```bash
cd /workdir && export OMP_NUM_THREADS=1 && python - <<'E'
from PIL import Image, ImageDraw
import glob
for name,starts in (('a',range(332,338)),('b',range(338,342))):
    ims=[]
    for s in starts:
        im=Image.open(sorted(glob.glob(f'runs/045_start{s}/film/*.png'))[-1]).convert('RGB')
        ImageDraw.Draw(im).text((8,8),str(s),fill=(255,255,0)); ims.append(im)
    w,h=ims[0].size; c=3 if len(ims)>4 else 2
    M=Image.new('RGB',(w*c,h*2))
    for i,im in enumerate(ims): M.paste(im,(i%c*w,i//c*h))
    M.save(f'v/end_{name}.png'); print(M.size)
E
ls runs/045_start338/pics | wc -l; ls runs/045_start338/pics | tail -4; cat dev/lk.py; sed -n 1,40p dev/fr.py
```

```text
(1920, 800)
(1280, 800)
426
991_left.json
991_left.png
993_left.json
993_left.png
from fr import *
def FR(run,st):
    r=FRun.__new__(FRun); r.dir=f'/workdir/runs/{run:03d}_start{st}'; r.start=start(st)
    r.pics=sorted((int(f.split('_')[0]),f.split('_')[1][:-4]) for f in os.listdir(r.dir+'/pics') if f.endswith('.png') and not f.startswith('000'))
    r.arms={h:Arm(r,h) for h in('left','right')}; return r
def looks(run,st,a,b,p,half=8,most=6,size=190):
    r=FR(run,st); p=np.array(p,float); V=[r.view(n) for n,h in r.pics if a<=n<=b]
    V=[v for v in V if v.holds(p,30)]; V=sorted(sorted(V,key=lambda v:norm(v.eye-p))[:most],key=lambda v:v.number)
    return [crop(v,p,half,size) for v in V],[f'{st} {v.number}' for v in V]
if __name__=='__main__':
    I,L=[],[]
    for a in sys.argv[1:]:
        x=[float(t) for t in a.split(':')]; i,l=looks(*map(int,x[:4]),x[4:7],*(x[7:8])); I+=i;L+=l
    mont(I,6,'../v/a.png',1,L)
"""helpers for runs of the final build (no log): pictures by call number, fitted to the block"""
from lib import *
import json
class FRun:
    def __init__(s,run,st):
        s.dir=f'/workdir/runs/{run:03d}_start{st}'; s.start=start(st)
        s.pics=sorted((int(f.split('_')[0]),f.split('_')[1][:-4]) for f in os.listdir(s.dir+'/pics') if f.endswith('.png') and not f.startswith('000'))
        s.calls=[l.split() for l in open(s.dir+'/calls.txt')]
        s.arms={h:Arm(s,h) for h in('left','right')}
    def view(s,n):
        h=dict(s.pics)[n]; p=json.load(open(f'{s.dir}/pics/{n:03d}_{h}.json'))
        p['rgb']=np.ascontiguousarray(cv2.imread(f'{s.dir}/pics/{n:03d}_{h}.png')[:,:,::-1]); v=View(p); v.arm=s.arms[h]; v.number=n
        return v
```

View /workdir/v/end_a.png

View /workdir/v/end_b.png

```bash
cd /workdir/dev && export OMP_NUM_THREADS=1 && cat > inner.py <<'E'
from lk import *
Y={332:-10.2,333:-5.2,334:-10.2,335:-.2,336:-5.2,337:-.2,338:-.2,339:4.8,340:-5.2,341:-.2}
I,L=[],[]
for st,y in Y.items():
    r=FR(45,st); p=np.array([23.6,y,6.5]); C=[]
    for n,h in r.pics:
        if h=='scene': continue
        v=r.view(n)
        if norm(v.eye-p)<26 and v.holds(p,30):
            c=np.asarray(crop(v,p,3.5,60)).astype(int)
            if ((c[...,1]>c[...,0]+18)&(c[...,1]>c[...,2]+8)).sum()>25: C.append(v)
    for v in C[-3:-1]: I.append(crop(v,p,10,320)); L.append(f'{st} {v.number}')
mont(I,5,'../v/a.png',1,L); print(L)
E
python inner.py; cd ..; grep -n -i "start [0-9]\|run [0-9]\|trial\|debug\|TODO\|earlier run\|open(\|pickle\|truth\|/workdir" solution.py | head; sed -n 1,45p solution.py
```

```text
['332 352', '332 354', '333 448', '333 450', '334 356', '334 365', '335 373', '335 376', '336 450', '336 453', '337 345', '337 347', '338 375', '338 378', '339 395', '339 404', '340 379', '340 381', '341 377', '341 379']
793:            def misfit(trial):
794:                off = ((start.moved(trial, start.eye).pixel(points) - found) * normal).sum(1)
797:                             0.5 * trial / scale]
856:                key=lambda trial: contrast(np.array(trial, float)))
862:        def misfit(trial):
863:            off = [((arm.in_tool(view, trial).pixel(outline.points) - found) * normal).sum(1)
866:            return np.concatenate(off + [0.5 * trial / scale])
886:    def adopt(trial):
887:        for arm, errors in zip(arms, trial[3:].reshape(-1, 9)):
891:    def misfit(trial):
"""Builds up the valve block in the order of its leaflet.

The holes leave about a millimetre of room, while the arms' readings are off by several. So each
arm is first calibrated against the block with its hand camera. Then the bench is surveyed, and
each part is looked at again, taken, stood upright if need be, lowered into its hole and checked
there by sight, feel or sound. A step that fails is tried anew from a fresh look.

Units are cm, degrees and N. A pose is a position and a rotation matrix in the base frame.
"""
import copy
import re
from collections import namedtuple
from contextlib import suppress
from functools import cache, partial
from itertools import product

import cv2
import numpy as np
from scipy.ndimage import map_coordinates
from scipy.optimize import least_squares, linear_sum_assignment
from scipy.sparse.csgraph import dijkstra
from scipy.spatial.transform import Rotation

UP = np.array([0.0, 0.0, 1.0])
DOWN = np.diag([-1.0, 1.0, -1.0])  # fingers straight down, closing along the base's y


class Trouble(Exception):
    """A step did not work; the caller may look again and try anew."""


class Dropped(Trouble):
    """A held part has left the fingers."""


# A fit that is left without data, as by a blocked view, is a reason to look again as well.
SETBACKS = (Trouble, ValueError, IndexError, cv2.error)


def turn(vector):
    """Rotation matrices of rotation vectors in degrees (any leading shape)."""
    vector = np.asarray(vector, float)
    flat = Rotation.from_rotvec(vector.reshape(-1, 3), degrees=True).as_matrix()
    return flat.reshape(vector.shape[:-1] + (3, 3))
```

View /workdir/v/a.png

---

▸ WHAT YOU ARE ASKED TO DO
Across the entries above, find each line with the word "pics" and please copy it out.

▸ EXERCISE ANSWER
ls runs/045_start338/pics | wc -l; ls runs/045_start338/pics | tail -4; cat dev/lk.py; sed -n 1,40p dev/fr.py
    r.pics=sorted((int(f.split('_')[0]),f.split('_')[1][:-4]) for f in os.listdir(r.dir+'/pics') if f.endswith('.png') and not f.startswith('000'))
    r=FR(run,st); p=np.array(p,float); V=[r.view(n) for n,h in r.pics if a<=n<=b]
        s.pics=sorted((int(f.split('_')[0]),f.split('_')[1][:-4]) for f in os.listdir(s.dir+'/pics') if f.endswith('.png') and not f.startswith('000'))
        h=dict(s.pics)[n]; p=json.load(open(f'{s.dir}/pics/{n:03d}_{h}.json'))
        p['rgb']=np.ascontiguousarray(cv2.imread(f'{s.dir}/pics/{n:03d}_{h}.png')[:,:,::-1]); v=View(p); v.arm=s.arms[h]; v.number=n
    for n,h in r.pics:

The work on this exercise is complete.